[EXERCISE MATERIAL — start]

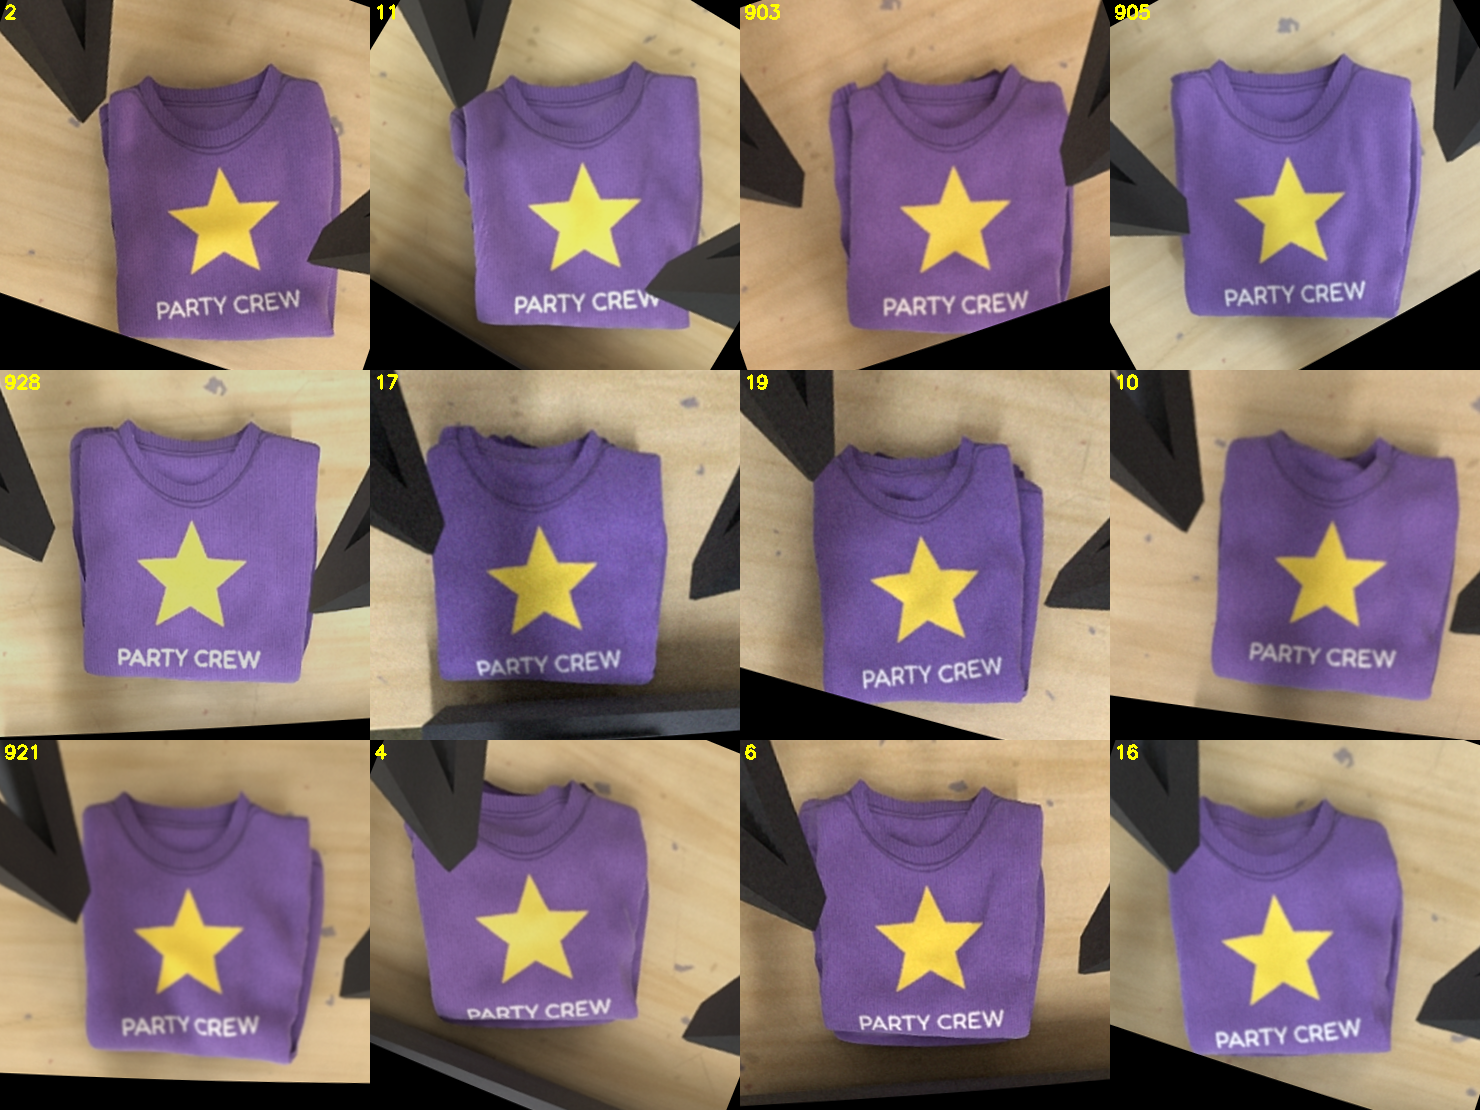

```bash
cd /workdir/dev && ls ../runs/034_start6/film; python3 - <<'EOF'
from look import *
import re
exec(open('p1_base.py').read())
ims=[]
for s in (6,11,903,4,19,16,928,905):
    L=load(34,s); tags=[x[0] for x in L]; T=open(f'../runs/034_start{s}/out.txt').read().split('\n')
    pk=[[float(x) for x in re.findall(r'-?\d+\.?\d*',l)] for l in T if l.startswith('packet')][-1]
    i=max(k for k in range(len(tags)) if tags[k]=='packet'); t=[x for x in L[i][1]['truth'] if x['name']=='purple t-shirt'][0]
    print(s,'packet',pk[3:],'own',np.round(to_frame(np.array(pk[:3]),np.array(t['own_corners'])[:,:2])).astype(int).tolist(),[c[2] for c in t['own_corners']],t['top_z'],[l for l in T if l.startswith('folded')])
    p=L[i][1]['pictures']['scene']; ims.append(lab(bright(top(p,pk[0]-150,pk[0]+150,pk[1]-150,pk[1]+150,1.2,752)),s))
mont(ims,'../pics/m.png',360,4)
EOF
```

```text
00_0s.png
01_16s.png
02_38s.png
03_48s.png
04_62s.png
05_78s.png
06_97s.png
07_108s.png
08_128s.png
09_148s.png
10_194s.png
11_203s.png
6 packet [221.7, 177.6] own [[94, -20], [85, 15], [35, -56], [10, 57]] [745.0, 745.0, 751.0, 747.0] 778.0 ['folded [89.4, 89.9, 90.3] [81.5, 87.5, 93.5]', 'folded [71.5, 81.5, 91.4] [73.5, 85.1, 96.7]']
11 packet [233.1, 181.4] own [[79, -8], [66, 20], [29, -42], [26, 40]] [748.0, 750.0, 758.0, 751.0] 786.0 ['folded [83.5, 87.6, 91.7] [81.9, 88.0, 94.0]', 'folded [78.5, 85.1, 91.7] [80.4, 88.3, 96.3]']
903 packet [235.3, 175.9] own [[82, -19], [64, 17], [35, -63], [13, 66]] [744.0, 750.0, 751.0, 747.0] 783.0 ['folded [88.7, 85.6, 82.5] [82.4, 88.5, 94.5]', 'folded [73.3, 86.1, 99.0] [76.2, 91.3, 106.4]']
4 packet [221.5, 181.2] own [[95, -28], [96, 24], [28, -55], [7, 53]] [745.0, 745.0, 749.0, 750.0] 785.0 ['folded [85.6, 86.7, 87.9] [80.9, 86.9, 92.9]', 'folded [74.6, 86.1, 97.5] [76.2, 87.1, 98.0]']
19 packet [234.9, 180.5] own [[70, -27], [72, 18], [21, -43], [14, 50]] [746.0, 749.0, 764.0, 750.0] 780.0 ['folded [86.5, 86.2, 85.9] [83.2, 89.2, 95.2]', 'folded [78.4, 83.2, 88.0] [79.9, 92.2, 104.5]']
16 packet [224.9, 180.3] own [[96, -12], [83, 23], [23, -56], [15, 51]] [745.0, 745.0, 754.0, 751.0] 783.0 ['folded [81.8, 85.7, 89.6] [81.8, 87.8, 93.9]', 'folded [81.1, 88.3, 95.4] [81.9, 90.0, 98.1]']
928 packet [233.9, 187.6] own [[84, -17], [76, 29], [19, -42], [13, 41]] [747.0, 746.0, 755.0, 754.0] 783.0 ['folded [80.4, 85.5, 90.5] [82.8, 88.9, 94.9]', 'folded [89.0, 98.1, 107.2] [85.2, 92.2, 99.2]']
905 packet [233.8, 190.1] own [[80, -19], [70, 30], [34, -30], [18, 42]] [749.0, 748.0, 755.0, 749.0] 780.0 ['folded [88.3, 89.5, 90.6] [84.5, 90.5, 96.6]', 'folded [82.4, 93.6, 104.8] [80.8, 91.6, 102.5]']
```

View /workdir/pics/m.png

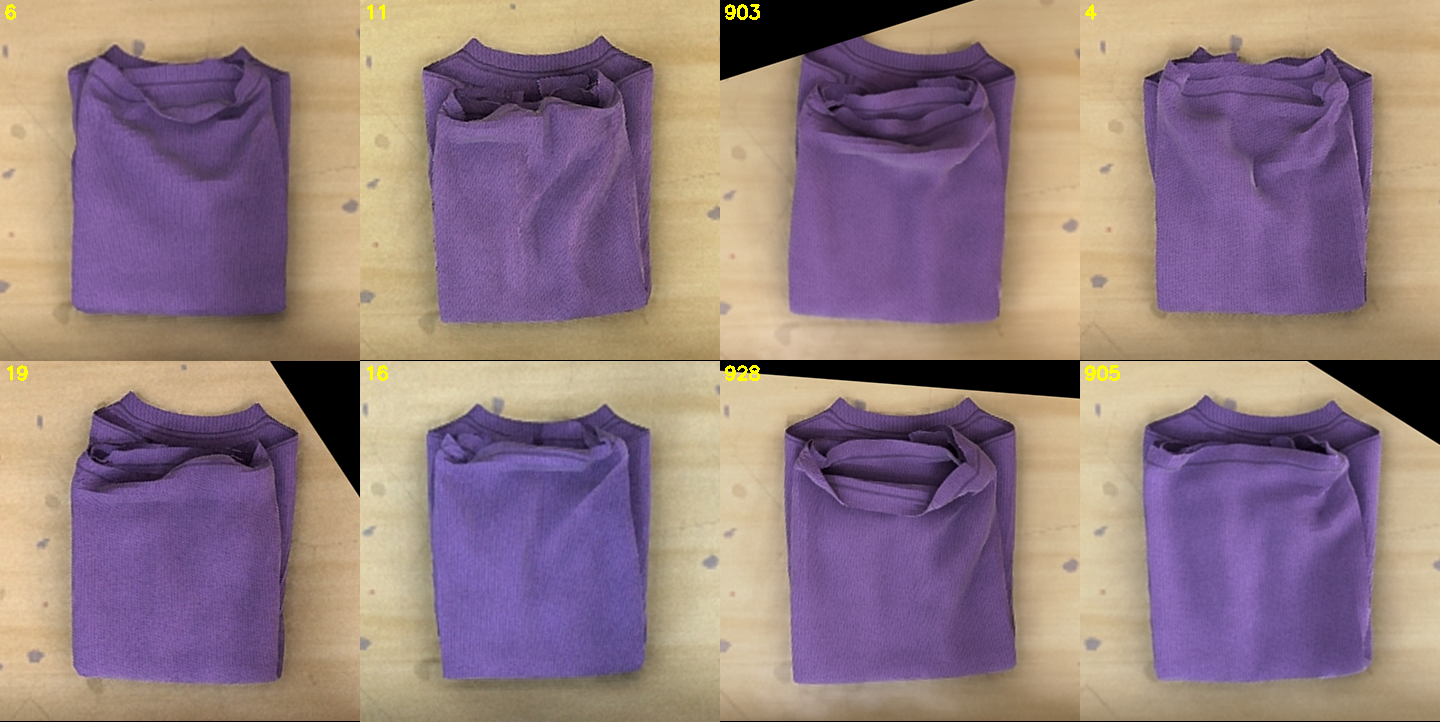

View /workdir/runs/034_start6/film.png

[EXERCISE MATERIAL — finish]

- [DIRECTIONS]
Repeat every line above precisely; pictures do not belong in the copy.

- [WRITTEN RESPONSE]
```bash
cd /workdir/dev && ls ../runs/034_start6/film; python3 - <<'EOF'
from look import *
import re
exec(open('p1_base.py').read())
ims=[]
for s in (6,11,903,4,19,16,928,905):
    L=load(34,s); tags=[x[0] for x in L]; T=open(f'../runs/034_start{s}/out.txt').read().split('\n')
    pk=[[float(x) for x in re.findall(r'-?\d+\.?\d*',l)] for l in T if l.startswith('packet')][-1]
    i=max(k for k in range(len(tags)) if tags[k]=='packet'); t=[x for x in L[i][1]['truth'] if x['name']=='purple t-shirt'][0]
    print(s,'packet',pk[3:],'own',np.round(to_frame(np.array(pk[:3]),np.array(t['own_corners'])[:,:2])).astype(int).tolist(),[c[2] for c in t['own_corners']],t['top_z'],[l for l in T if l.startswith('folded')])
    p=L[i][1]['pictures']['scene']; ims.append(lab(bright(top(p,pk[0]-150,pk[0]+150,pk[1]-150,pk[1]+150,1.2,752)),s))
mont(ims,'../pics/m.png',360,4)
EOF
```

```text
00_0s.png
01_16s.png
02_38s.png
03_48s.png
04_62s.png
05_78s.png
06_97s.png
07_108s.png
08_128s.png
09_148s.png
10_194s.png
11_203s.png
6 packet [221.7, 177.6] own [[94, -20], [85, 15], [35, -56], [10, 57]] [745.0, 745.0, 751.0, 747.0] 778.0 ['folded [89.4, 89.9, 90.3] [81.5, 87.5, 93.5]', 'folded [71.5, 81.5, 91.4] [73.5, 85.1, 96.7]']
11 packet [233.1, 181.4] own [[79, -8], [66, 20], [29, -42], [26, 40]] [748.0, 750.0, 758.0, 751.0] 786.0 ['folded [83.5, 87.6, 91.7] [81.9, 88.0, 94.0]', 'folded [78.5, 85.1, 91.7] [80.4, 88.3, 96.3]']
903 packet [235.3, 175.9] own [[82, -19], [64, 17], [35, -63], [13, 66]] [744.0, 750.0, 751.0, 747.0] 783.0 ['folded [88.7, 85.6, 82.5] [82.4, 88.5, 94.5]', 'folded [73.3, 86.1, 99.0] [76.2, 91.3, 106.4]']
4 packet [221.5, 181.2] own [[95, -28], [96, 24], [28, -55], [7, 53]] [745.0, 745.0, 749.0, 750.0] 785.0 ['folded [85.6, 86.7, 87.9] [80.9, 86.9, 92.9]', 'folded [74.6, 86.1, 97.5] [76.2, 87.1, 98.0]']
19 packet [234.9, 180.5] own [[70, -27], [72, 18], [21, -43], [14, 50]] [746.0, 749.0, 764.0, 750.0] 780.0 ['folded [86.5, 86.2, 85.9] [83.2, 89.2, 95.2]', 'folded [78.4, 83.2, 88.0] [79.9, 92.2, 104.5]']
16 packet [224.9, 180.3] own [[96, -12], [83, 23], [23, -56], [15, 51]] [745.0, 745.0, 754.0, 751.0] 783.0 ['folded [81.8, 85.7, 89.6] [81.8, 87.8, 93.9]', 'folded [81.1, 88.3, 95.4] [81.9, 90.0, 98.1]']
928 packet [233.9, 187.6] own [[84, -17], [76, 29], [19, -42], [13, 41]] [747.0, 746.0, 755.0, 754.0] 783.0 ['folded [80.4, 85.5, 90.5] [82.8, 88.9, 94.9]', 'folded [89.0, 98.1, 107.2] [85.2, 92.2, 99.2]']
905 packet [233.8, 190.1] own [[80, -19], [70, 30], [34, -30], [18, 42]] [749.0, 748.0, 755.0, 749.0] 780.0 ['folded [88.3, 89.5, 90.6] [84.5, 90.5, 96.6]', 'folded [82.4, 93.6, 104.8] [80.8, 91.6, 102.5]']
```

View /workdir/pics/m.png


View /workdir/runs/034_start6/film.png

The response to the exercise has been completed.